他拿著搶,在手裏反複把玩,槍握在手裏沉甸甸的感覺,讓他忽然覺得自己比平常更有了力量。

這槍采用不鏽鋼精細加工,表麵拋光,結構緊湊。轉輪上的6個彈巢入口處的斜麵加工精細,有利於槍彈平穩填入,扳機正麵較寬,很有手感。握把是手工雕刻的木製槍柄。一看就知是名家出身。像一件裝飾品,優雅古典,好不氣派。

他小心翼翼的把搶別到了褲腰的皮帶上,他拿起電話,聯係上了那幾個從越南帶回的屬下。

他準備出去找個地方試一下槍。

當然,最好的地點是昨天已經看好的那個廢棄的礦洞,在那裏麵試槍外麵是聽不到動靜的。

時間對他來說還有的是,他已經得到了張小軍晚上參加宴會的時間,宴會的時間應該不短,這足夠自己做好所有的準備了,他們很快就到了郊區山上的一個廢棄的礦洞口,他打著強光手電走了進去。

他讓一個弟兄在50米處點燃3根蠟燭,然後舉起了槍。從準星裏描過去,蠟燭隻有豆大點的光亮,手指摳在板機上的感覺真爽,阿龍心裏有隱隱地激動。

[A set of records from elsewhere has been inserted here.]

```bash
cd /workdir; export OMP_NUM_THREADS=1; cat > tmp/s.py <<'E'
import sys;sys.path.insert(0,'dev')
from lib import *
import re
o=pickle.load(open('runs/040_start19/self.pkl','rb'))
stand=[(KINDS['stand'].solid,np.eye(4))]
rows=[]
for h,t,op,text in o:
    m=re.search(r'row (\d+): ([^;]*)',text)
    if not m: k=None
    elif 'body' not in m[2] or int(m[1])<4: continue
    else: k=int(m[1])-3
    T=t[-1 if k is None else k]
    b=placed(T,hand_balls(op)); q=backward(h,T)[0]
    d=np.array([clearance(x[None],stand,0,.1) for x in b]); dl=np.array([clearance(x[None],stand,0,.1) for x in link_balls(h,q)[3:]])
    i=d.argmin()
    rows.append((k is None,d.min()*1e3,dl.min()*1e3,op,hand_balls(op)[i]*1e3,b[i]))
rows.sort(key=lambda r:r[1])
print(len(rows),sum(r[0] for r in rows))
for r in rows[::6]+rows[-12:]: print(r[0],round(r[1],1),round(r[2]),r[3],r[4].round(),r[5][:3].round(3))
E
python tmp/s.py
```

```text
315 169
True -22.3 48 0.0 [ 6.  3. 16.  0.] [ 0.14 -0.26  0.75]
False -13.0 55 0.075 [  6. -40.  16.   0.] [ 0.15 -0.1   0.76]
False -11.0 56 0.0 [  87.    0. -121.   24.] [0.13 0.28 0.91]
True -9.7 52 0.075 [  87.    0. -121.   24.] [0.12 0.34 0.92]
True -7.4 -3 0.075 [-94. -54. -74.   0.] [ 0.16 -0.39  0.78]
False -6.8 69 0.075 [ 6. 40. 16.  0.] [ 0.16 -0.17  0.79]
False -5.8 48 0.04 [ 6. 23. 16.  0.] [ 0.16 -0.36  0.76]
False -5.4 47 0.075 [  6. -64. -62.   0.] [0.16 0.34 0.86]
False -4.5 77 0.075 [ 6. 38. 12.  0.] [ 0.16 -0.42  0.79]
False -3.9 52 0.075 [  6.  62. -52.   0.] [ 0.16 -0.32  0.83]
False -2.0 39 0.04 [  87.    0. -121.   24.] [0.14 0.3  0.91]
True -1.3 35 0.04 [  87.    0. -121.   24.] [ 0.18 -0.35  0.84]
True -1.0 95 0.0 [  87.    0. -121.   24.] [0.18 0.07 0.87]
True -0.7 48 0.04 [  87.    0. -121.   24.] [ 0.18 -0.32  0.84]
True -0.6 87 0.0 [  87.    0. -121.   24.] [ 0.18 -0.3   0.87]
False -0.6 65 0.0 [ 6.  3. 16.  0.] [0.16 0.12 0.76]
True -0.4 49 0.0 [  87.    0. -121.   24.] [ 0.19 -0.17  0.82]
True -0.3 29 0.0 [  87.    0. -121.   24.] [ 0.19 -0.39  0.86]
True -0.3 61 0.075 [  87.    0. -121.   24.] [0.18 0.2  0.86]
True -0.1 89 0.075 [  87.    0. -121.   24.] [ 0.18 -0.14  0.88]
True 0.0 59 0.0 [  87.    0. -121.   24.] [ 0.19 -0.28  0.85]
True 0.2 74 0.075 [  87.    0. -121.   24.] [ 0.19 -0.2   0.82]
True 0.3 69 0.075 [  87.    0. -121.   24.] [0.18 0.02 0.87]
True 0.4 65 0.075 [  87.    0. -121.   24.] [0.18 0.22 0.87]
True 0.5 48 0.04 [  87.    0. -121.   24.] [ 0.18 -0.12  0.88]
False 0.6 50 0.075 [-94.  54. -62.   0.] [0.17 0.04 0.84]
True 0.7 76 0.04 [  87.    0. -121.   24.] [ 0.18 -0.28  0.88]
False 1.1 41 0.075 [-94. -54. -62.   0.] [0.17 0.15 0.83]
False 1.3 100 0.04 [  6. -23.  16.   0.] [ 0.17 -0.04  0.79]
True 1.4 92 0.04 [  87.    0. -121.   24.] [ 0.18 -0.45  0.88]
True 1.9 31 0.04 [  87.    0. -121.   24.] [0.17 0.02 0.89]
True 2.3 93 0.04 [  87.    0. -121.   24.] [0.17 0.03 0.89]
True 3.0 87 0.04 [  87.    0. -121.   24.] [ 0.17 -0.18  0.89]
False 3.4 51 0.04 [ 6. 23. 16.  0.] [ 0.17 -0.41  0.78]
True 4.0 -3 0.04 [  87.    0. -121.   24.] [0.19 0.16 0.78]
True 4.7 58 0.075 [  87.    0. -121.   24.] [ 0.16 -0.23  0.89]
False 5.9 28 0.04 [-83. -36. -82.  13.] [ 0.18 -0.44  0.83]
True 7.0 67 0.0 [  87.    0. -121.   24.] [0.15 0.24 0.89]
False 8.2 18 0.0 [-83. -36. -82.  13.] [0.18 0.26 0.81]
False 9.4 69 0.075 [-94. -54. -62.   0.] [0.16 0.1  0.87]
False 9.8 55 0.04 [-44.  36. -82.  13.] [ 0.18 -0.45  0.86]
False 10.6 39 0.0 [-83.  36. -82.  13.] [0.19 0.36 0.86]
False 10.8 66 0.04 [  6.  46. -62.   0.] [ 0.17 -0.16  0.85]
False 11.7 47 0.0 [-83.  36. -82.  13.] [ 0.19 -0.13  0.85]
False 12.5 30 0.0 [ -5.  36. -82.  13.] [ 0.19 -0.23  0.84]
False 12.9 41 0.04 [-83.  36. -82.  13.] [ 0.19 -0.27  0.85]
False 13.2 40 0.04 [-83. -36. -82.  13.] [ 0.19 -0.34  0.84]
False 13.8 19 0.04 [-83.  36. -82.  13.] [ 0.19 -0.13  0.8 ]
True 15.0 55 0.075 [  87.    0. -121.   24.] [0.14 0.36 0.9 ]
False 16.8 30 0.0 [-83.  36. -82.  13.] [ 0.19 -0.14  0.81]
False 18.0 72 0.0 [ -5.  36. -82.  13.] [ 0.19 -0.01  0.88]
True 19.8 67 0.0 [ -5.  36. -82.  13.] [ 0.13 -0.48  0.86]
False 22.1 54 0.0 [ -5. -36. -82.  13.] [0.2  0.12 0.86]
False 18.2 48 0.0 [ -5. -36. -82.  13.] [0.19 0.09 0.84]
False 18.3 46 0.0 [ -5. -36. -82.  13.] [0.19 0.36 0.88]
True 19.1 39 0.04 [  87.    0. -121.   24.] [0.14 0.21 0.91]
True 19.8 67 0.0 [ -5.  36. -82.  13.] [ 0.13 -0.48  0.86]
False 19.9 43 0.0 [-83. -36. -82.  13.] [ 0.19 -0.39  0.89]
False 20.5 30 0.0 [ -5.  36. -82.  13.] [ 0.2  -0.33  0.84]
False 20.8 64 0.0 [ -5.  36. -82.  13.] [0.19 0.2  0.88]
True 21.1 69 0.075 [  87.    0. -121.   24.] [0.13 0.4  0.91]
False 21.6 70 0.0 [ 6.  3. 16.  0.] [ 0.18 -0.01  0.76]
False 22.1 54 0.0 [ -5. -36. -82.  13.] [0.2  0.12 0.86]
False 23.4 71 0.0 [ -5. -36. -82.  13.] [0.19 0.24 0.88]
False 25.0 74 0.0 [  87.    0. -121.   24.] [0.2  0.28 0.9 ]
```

他屏住呼吸,摳動了板機――槍聲很脆,在山洞裏激起一陣回響。

晚上這把手槍就會把張小軍的腦袋打穿,是的,一定會打穿的,阿龍心裏浮上這個念頭,人的命運真是難以捉摸,那個看上去風度翩翩的張小軍卻在今夜就要結束他年輕的生命,想想這個問題,阿龍就感到了一絲興奮。

他一氣把槍裏剩下的5粒子彈連續打了出去,山洞裏響聲一片。

回去的路上,阿龍很開心,他讓開車的弟兄放上一曲強勁的dj,身子隨著音樂左右搖晃,所有的煩悶此時一掃而光。

他們來到了河的南麵,張小軍參加宴會的飯店就在河南麵的一個酒店裏,遠遠的,阿龍讓手下把車停好,點上一支煙,進入了耐心地等待中……。

張小軍是晚上十點多才結束宴會的,他在酒店的門口和那些參見宴會的政府領導客氣的寒暄,告別,等大家都離開之後,他也坐上了自己的寶馬。

但就在這個時候,遠處黑暗中又有一雙眼睛在傷感的看著他,那是一個出租車上的女子,她看到張小軍的時候,她就開始流淚了,她的心中一片空白,她在心中不斷的呼喚著張小軍的名字,想要現在就跑出去和張小軍見麵,但她不敢,她知道自己不能貿然出現在這裏,那會給張小軍和明玉集團帶來很大的麻煩。

於是,這個女子就抑製住無限的渴望,連聲的對司機說:“跟上那輛寶馬車。”

司機點點頭,顯然,他感覺今天有一場好戲看了,從車上這女子給出的豐厚的車費來看,從她看著那個男人的表情來看,這一定是想要捉奸的妻子了。

他緩緩的啟動了出租,跟上了前麵的寶馬,還好啊,是在市裏,寶馬沒有發揮它自身的優勢,速度還不算太快,這樣就可以讓這個出租從容不迫的跟在了後麵。

車上的女子也可以眼都不眨的盯著前麵的寶馬,她要跟著張小軍,她要見到張小軍,因為她是蕭華婉,一個癡心的女孩。

蕭華婉最終還是沒有克製住自己想要回到廣漢市來看看的漁望,在學校五一假期中,她一個人孤單的在山上住了以天之後,她決定回來看看,看一看明玉集團的大樓,看一看張小軍和羅美亞,柳漫風。